Als Rick Ramirez vor bald drei Stunden ins Bezirkskrankenhaus gebracht worden war, hatte Mac nicht den
Eindruck gehabt, daß der Junge allzu schlecht aussah. Zunächst
hatte er auf eine einfache Ohnmacht geschlossen.
    Jetzt wußte er es besser.
Zwei Halswirbel waren gebrochen, eine seiner Nieren
gerissen und drei Rippen gebrochen. Zwei der Rippen hatten
den linken Lungenflügel durchbohrt, der kollabiert war, und in
den wenigen Stunden, die seit seiner Einlieferung vergangen
waren, hatte sein Zustand sich so verschlechtert, daß er nun
künstlich beatmet in der Intensivstation lag.
Die Aufgabe, der Mutter des Jungen zu erklären, was
geschehen war, war natürlich MacCallum zugefallen. Er
verließ sein Büro und ging durch den Korridor zum Warteraum, dann beschloß er, noch einen Blick in die Intensivstation
zu werfen. Vielleicht, mit viel Glück, ließ sich eine leichte
Besserung feststellen, die den Schock der Nachricht lindern
würde, die er – er warf einen kurzen Blick auf die Eintragung
in der Spalte Nächste Angehörige des Krankenblattes – Maria
Ramirez zu überbringen hatte.
Susan Aldrich, deren Schicht gerade zu Ende gegangen war,
als der Krankenwagen mit dem auf eine Bahre geschnallten
Rick Ramirez eingetroffen war, saß am Bett des Jungen. Als
Mac sie fragend ansah, schüttelte sie nur den Kopf.

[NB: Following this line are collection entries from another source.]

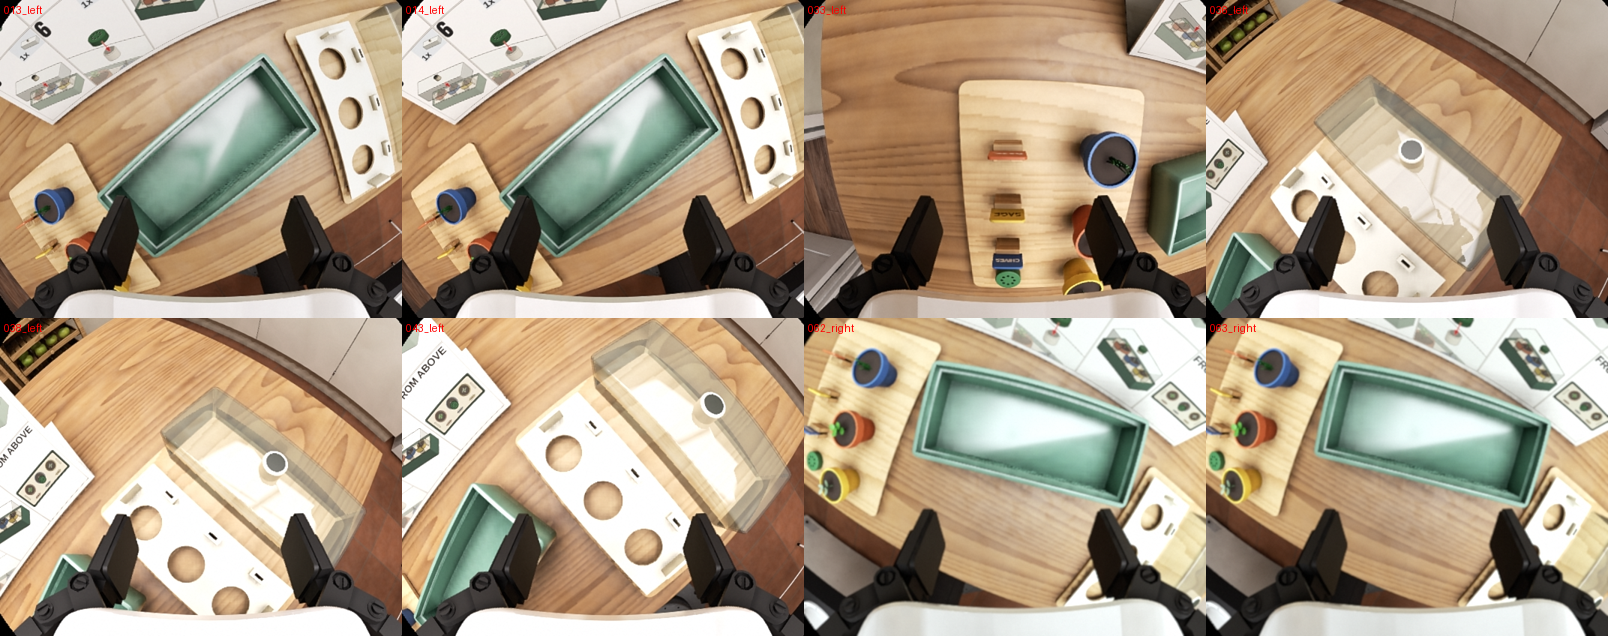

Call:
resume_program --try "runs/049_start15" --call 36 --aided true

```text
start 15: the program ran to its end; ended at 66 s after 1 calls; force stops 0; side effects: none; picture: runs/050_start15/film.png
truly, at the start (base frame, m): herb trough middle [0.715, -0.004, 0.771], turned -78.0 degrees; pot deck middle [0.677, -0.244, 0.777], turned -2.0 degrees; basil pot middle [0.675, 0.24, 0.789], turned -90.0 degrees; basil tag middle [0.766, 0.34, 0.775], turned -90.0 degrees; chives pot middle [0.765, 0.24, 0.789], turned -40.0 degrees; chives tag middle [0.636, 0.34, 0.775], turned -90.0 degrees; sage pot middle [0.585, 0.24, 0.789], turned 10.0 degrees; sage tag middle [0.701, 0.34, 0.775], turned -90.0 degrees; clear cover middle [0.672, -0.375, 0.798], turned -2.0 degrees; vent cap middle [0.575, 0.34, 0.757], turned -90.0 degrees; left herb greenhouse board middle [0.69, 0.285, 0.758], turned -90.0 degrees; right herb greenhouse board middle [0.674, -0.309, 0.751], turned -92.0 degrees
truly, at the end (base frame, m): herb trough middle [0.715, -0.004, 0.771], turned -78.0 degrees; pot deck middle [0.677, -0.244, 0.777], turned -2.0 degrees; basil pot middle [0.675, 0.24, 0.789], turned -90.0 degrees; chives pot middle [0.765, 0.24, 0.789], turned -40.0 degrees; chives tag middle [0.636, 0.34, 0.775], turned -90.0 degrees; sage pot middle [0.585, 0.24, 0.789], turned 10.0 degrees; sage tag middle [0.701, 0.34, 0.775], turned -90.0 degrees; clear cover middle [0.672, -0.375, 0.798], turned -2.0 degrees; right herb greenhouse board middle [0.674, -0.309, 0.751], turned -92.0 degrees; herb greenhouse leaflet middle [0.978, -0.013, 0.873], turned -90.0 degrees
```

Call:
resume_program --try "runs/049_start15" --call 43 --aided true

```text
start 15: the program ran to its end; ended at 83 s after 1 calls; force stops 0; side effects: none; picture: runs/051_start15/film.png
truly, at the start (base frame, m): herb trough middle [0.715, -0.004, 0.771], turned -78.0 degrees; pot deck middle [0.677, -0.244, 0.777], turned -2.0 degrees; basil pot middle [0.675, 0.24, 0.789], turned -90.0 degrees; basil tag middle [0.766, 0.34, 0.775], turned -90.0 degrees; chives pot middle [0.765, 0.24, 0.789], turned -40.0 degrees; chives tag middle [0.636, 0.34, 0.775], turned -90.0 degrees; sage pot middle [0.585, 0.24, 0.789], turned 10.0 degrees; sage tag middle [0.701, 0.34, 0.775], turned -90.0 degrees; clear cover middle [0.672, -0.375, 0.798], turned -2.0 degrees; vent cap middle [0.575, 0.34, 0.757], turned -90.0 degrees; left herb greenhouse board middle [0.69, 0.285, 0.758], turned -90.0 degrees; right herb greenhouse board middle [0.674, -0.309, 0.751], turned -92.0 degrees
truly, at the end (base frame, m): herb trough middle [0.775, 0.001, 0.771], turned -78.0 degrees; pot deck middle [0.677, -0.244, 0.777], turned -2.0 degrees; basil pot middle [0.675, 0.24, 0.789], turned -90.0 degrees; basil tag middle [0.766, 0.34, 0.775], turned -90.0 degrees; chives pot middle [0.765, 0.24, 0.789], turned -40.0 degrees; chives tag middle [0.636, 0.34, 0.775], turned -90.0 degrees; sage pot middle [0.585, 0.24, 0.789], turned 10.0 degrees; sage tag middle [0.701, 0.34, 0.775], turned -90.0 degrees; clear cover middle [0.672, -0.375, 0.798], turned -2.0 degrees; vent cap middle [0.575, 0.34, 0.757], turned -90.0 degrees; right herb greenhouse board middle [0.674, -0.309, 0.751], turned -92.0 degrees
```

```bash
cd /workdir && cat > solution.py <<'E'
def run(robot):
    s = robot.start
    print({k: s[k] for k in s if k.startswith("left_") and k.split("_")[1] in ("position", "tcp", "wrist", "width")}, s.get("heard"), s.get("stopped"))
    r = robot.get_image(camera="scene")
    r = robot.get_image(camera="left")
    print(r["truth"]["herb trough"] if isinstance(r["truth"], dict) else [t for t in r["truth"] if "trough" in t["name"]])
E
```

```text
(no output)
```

Mac nahm den schlaffen linken Arm des Bewußtlosen und
überprüfte den Puls, dann besah er die Werte auf den
Monitoren über Ricks Bett. Nichts hatte sich verändert: Puls
noch immer unregelmäßig, Blutdruck abgesunken. Nur die
künstlich unterstützte Atmung schien normal. Aber Mac wußte
nur zu gut, daß sie ohne das Beatmungsgerät bald aufhören
würde.
»Überhaupt nichts?« fragt er, obwohl er die Antwort bereits
wußte.
Susan schüttelte wieder den Kopf. »Es ist so seltsam«, sagte
sie mit bebender Stimme. Ihr Blick ging zu Ricks Gesicht und
ruhte auf seinen stillen Zügen, die eher an friedlichen Schlaf
als an ein Ringen mit dem Tod denken ließen. »Ständig habe
ich das Gefühl, er werde gleich aufwachen und etwas sagen,
und alles werde in Ordnung sein. Aber der Schein trügt, nicht
wahr?«
Mac nickte. »Ich muß mit seiner Mutter reden.«
Leise schloß er die Tür hinter sich und ging durch den
Korridor zum Warteraum, wo Maria Ramirez mit bleichem
Gesicht und unsicheren Bewegungen aufstand, als er eintrat.
Sie kam Mac unglaublich jung vor – jung und verletzlich.